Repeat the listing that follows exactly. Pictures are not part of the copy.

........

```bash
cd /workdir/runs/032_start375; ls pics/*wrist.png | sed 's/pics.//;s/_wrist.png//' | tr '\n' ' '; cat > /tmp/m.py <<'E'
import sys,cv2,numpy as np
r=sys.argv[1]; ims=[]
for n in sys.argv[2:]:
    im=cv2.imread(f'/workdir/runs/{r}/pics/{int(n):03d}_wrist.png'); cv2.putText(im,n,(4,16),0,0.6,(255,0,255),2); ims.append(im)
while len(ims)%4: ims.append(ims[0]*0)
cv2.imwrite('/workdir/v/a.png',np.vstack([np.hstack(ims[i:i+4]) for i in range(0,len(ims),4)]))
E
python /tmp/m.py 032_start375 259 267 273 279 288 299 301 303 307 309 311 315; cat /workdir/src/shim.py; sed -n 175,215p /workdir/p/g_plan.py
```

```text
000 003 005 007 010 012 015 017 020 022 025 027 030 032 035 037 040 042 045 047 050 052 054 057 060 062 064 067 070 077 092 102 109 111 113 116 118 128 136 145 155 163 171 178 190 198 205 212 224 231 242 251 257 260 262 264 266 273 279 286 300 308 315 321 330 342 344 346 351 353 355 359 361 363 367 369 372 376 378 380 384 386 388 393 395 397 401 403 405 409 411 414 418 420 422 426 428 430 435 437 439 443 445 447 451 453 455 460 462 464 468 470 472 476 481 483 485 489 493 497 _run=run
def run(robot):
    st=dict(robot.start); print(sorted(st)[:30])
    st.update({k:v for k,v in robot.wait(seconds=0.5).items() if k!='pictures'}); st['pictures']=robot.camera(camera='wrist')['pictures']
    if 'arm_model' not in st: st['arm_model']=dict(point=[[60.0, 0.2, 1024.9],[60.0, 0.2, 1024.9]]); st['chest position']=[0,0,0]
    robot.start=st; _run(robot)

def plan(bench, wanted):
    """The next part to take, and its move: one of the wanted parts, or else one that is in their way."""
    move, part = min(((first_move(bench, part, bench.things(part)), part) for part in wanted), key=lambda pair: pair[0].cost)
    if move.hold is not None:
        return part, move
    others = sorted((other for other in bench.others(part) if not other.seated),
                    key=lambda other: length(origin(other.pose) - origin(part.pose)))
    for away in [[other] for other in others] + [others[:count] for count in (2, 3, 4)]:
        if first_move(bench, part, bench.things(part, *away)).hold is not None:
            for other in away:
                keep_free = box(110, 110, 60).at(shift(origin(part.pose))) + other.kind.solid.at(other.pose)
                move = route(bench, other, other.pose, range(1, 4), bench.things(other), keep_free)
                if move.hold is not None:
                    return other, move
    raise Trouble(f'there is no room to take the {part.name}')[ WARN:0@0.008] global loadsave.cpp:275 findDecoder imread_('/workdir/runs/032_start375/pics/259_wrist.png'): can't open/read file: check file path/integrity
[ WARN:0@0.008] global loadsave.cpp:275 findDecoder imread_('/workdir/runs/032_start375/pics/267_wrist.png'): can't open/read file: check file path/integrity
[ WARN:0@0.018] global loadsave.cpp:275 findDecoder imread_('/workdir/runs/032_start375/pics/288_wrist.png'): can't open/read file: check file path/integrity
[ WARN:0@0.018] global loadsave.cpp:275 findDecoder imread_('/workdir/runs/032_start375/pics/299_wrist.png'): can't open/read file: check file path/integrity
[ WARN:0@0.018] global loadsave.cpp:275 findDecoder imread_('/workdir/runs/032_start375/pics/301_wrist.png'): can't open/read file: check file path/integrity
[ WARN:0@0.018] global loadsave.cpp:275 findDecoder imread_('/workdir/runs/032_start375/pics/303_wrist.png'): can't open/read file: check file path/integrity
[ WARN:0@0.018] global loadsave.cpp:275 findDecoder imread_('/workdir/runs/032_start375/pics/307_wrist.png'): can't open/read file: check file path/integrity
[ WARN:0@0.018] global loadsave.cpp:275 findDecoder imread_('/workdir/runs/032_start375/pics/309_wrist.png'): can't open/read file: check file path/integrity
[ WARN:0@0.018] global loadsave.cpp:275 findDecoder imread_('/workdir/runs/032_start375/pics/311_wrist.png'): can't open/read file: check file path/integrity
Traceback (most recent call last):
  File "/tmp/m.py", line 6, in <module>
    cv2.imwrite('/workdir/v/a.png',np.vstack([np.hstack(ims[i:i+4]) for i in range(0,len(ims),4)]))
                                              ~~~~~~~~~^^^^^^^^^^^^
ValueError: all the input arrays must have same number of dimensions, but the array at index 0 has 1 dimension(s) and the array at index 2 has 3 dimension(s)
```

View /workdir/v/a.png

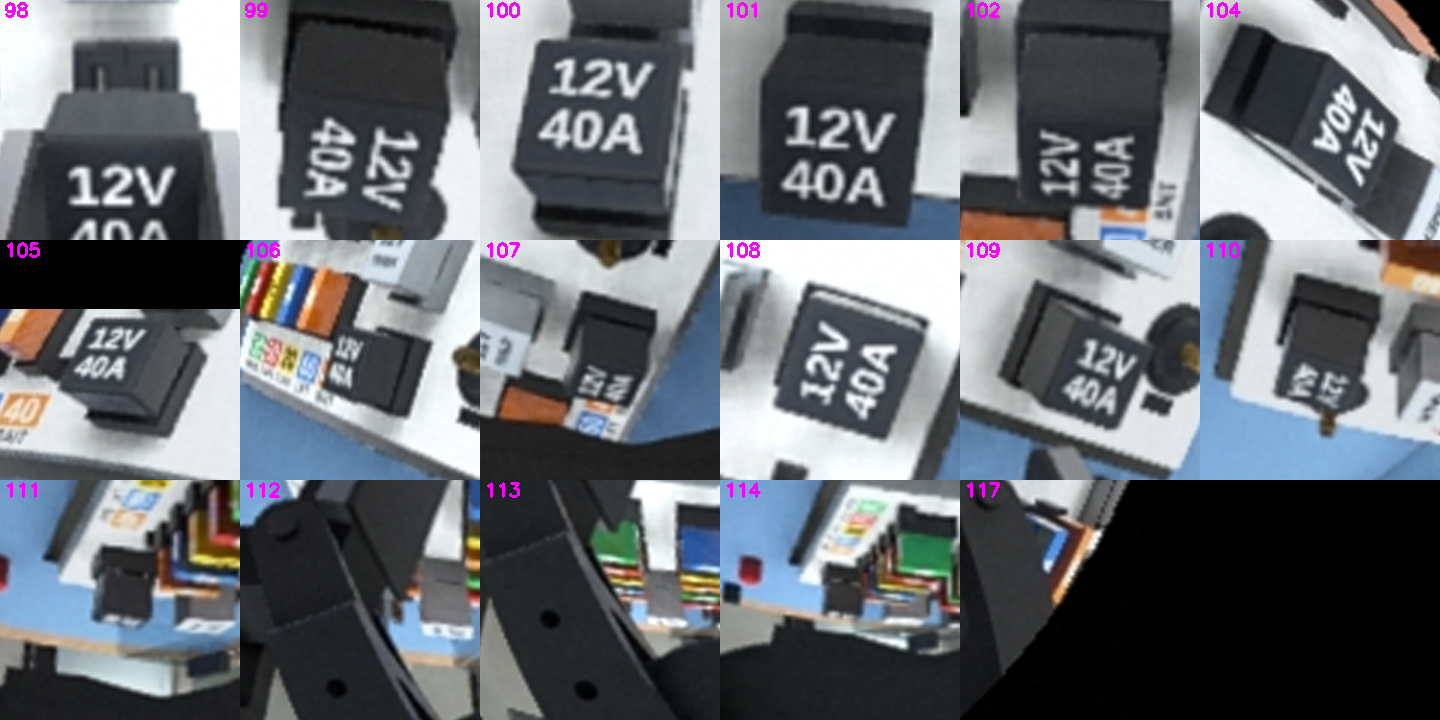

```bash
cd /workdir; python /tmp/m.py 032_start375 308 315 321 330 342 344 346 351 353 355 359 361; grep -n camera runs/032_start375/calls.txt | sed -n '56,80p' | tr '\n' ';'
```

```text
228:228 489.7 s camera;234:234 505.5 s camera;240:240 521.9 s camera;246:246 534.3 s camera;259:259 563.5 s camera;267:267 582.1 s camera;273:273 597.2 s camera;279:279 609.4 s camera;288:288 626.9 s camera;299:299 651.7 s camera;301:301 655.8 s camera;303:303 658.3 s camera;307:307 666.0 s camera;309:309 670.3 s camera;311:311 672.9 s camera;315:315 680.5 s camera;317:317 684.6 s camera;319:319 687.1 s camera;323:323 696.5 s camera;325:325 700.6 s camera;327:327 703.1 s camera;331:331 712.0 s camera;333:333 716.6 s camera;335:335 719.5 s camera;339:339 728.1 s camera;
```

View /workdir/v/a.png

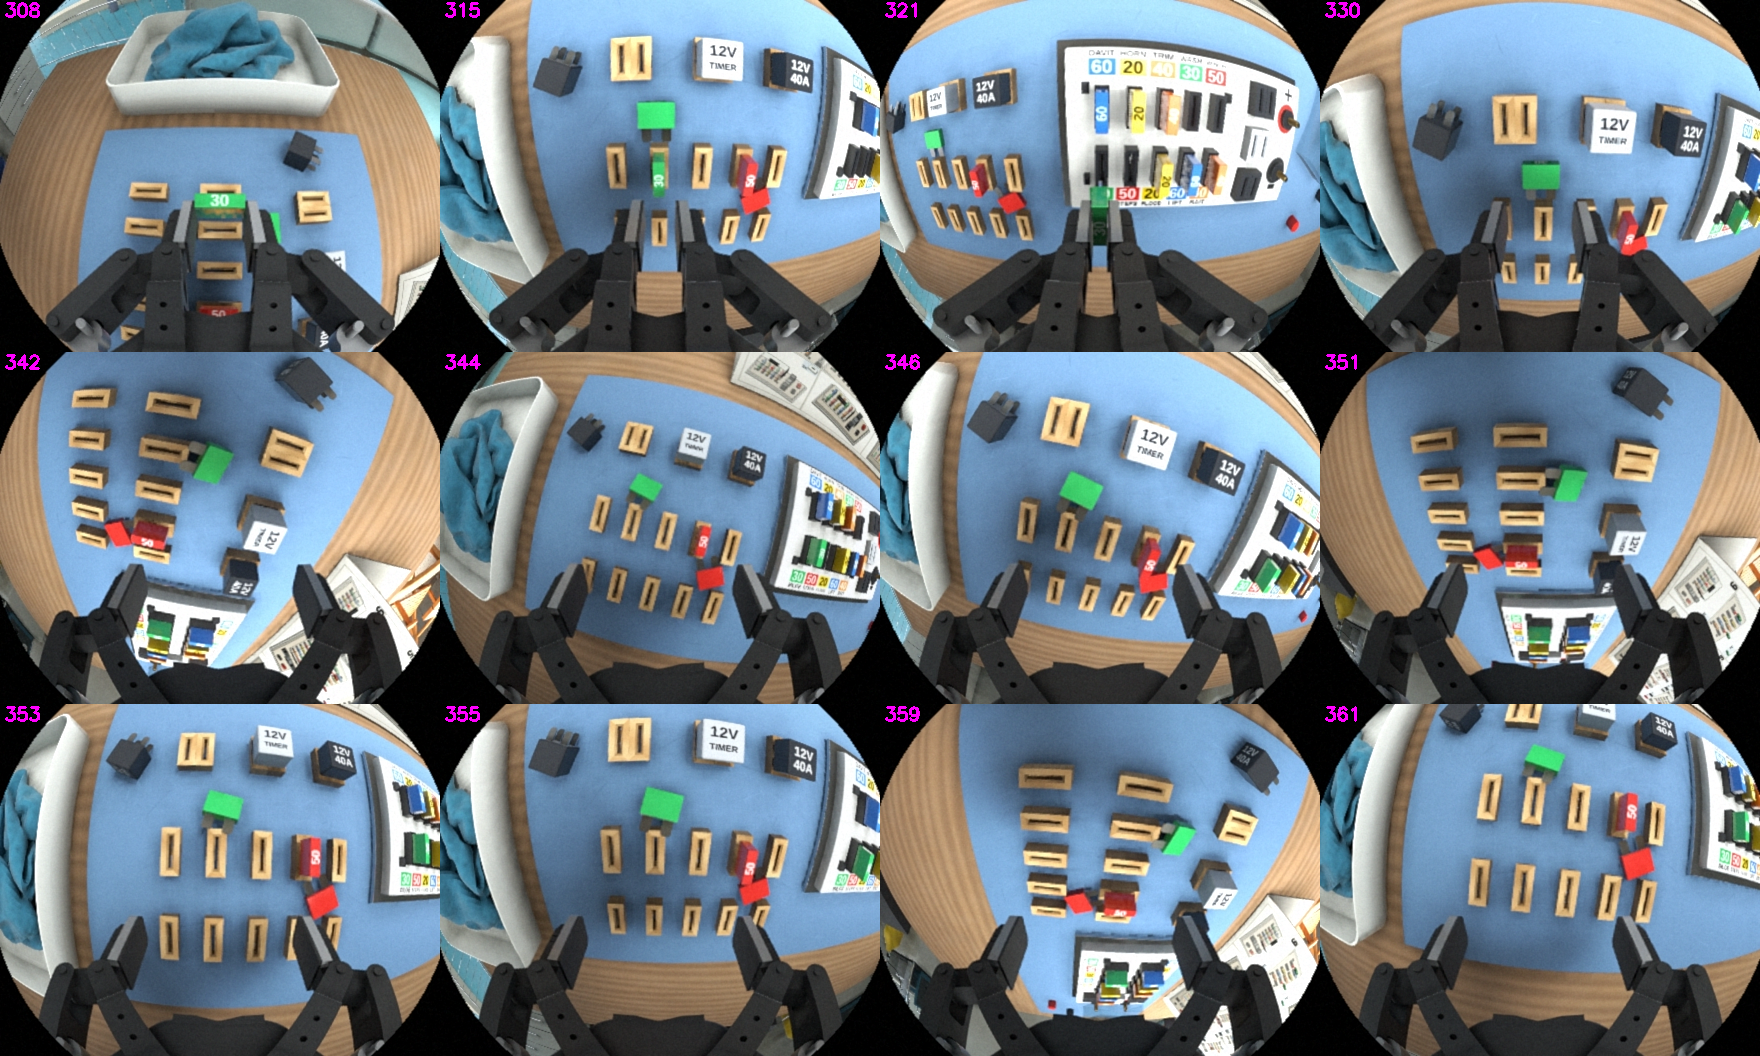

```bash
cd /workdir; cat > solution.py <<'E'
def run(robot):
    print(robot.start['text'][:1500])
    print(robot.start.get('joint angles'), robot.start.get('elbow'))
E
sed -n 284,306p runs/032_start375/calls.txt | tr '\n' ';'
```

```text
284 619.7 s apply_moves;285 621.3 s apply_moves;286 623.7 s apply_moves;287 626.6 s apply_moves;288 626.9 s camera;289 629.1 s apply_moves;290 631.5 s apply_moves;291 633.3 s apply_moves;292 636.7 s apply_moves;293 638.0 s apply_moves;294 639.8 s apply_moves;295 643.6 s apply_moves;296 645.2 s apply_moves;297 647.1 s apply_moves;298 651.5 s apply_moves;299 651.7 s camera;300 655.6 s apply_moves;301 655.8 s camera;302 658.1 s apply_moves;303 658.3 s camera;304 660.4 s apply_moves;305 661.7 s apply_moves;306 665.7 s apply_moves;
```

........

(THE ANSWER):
```bash
cd /workdir/runs/032_start375; ls pics/*wrist.png | sed 's/pics.//;s/_wrist.png//' | tr '\n' ' '; cat > /tmp/m.py <<'E'
import sys,cv2,numpy as np
r=sys.argv[1]; ims=[]
for n in sys.argv[2:]:
    im=cv2.imread(f'/workdir/runs/{r}/pics/{int(n):03d}_wrist.png'); cv2.putText(im,n,(4,16),0,0.6,(255,0,255),2); ims.append(im)
while len(ims)%4: ims.append(ims[0]*0)
cv2.imwrite('/workdir/v/a.png',np.vstack([np.hstack(ims[i:i+4]) for i in range(0,len(ims),4)]))
E
python /tmp/m.py 032_start375 259 267 273 279 288 299 301 303 307 309 311 315; cat /workdir/src/shim.py; sed -n 175,215p /workdir/p/g_plan.py
```

```text
000 003 005 007 010 012 015 017 020 022 025 027 030 032 035 037 040 042 045 047 050 052 054 057 060 062 064 067 070 077 092 102 109 111 113 116 118 128 136 145 155 163 171 178 190 198 205 212 224 231 242 251 257 260 262 264 266 273 279 286 300 308 315 321 330 342 344 346 351 353 355 359 361 363 367 369 372 376 378 380 384 386 388 393 395 397 401 403 405 409 411 414 418 420 422 426 428 430 435 437 439 443 445 447 451 453 455 460 462 464 468 470 472 476 481 483 485 489 493 497 _run=run
def run(robot):
    st=dict(robot.start); print(sorted(st)[:30])
    st.update({k:v for k,v in robot.wait(seconds=0.5).items() if k!='pictures'}); st['pictures']=robot.camera(camera='wrist')['pictures']
    if 'arm_model' not in st: st['arm_model']=dict(point=[[60.0, 0.2, 1024.9],[60.0, 0.2, 1024.9]]); st['chest position']=[0,0,0]
    robot.start=st; _run(robot)

def plan(bench, wanted):
    """The next part to take, and its move: one of the wanted parts, or else one that is in their way."""
    move, part = min(((first_move(bench, part, bench.things(part)), part) for part in wanted), key=lambda pair: pair[0].cost)
    if move.hold is not None:
        return part, move
    others = sorted((other for other in bench.others(part) if not other.seated),
                    key=lambda other: length(origin(other.pose) - origin(part.pose)))
    for away in [[other] for other in others] + [others[:count] for count in (2, 3, 4)]:
        if first_move(bench, part, bench.things(part, *away)).hold is not None:
            for other in away:
                keep_free = box(110, 110, 60).at(shift(origin(part.pose))) + other.kind.solid.at(other.pose)
                move = route(bench, other, other.pose, range(1, 4), bench.things(other), keep_free)
                if move.hold is not None:
                    return other, move
    raise Trouble(f'there is no room to take the {part.name}')[ WARN:0@0.008] global loadsave.cpp:275 findDecoder imread_('/workdir/runs/032_start375/pics/259_wrist.png'): can't open/read file: check file path/integrity
[ WARN:0@0.008] global loadsave.cpp:275 findDecoder imread_('/workdir/runs/032_start375/pics/267_wrist.png'): can't open/read file: check file path/integrity
[ WARN:0@0.018] global loadsave.cpp:275 findDecoder imread_('/workdir/runs/032_start375/pics/288_wrist.png'): can't open/read file: check file path/integrity
[ WARN:0@0.018] global loadsave.cpp:275 findDecoder imread_('/workdir/runs/032_start375/pics/299_wrist.png'): can't open/read file: check file path/integrity
[ WARN:0@0.018] global loadsave.cpp:275 findDecoder imread_('/workdir/runs/032_start375/pics/301_wrist.png'): can't open/read file: check file path/integrity
[ WARN:0@0.018] global loadsave.cpp:275 findDecoder imread_('/workdir/runs/032_start375/pics/303_wrist.png'): can't open/read file: check file path/integrity
[ WARN:0@0.018] global loadsave.cpp:275 findDecoder imread_('/workdir/runs/032_start375/pics/307_wrist.png'): can't open/read file: check file path/integrity
[ WARN:0@0.018] global loadsave.cpp:275 findDecoder imread_('/workdir/runs/032_start375/pics/309_wrist.png'): can't open/read file: check file path/integrity
[ WARN:0@0.018] global loadsave.cpp:275 findDecoder imread_('/workdir/runs/032_start375/pics/311_wrist.png'): can't open/read file: check file path/integrity
Traceback (most recent call last):
  File "/tmp/m.py", line 6, in <module>
    cv2.imwrite('/workdir/v/a.png',np.vstack([np.hstack(ims[i:i+4]) for i in range(0,len(ims),4)]))
                                              ~~~~~~~~~^^^^^^^^^^^^
ValueError: all the input arrays must have same number of dimensions, but the array at index 0 has 1 dimension(s) and the array at index 2 has 3 dimension(s)
```

View /workdir/v/a.png


```bash
cd /workdir; python /tmp/m.py 032_start375 308 315 321 330 342 344 346 351 353 355 359 361; grep -n camera runs/032_start375/calls.txt | sed -n '56,80p' | tr '\n' ';'
```

```text
228:228 489.7 s camera;234:234 505.5 s camera;240:240 521.9 s camera;246:246 534.3 s camera;259:259 563.5 s camera;267:267 582.1 s camera;273:273 597.2 s camera;279:279 609.4 s camera;288:288 626.9 s camera;299:299 651.7 s camera;301:301 655.8 s camera;303:303 658.3 s camera;307:307 666.0 s camera;309:309 670.3 s camera;311:311 672.9 s camera;315:315 680.5 s camera;317:317 684.6 s camera;319:319 687.1 s camera;323:323 696.5 s camera;325:325 700.6 s camera;327:327 703.1 s camera;331:331 712.0 s camera;333:333 716.6 s camera;335:335 719.5 s camera;339:339 728.1 s camera;
```

View /workdir/v/a.png


```bash
cd /workdir; cat > solution.py <<'E'
def run(robot):
    print(robot.start['text'][:1500])
    print(robot.start.get('joint angles'), robot.start.get('elbow'))
E
sed -n 284,306p runs/032_start375/calls.txt | tr '\n' ';'
```

```text
284 619.7 s apply_moves;285 621.3 s apply_moves;286 623.7 s apply_moves;287 626.6 s apply_moves;288 626.9 s camera;289 629.1 s apply_moves;290 631.5 s apply_moves;291 633.3 s apply_moves;292 636.7 s apply_moves;293 638.0 s apply_moves;294 639.8 s apply_moves;295 643.6 s apply_moves;296 645.2 s apply_moves;297 647.1 s apply_moves;298 651.5 s apply_moves;299 651.7 s camera;300 655.6 s apply_moves;301 655.8 s camera;302 658.1 s apply_moves;303 658.3 s camera;304 660.4 s apply_moves;305 661.7 s apply_moves;306 665.7 s apply_moves;
```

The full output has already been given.